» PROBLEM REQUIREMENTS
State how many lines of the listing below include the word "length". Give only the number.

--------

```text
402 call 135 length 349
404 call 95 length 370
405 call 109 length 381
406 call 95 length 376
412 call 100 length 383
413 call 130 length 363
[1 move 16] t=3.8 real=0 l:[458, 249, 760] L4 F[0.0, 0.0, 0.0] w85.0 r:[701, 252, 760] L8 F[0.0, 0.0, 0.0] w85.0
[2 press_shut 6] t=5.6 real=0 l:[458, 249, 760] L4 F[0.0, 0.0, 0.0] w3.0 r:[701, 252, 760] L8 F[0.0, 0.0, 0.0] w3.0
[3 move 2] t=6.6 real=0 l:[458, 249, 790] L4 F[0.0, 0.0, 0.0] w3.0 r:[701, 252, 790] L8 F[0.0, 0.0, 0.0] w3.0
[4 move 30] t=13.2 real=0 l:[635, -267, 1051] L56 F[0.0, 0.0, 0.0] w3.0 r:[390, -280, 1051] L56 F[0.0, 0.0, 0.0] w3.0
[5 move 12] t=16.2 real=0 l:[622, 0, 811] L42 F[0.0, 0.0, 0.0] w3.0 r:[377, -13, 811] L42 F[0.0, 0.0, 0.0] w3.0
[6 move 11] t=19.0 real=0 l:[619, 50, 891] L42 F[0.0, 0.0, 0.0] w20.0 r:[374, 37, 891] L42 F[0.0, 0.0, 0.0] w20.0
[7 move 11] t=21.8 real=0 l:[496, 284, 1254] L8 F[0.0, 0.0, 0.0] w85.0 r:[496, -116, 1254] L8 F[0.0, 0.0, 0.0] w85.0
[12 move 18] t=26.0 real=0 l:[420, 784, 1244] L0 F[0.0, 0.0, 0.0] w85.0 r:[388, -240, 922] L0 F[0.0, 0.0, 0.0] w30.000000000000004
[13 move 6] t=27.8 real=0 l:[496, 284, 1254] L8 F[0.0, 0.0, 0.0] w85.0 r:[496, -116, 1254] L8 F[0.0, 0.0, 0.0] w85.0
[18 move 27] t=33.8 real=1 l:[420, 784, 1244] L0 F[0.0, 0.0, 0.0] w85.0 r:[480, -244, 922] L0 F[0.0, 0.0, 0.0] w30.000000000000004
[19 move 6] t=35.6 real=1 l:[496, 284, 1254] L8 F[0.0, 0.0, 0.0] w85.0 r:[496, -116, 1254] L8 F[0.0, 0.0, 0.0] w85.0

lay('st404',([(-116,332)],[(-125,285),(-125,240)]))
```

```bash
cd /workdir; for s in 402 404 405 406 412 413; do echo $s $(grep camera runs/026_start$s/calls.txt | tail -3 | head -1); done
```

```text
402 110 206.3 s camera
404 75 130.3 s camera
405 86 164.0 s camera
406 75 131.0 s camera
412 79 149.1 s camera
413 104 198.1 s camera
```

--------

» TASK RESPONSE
6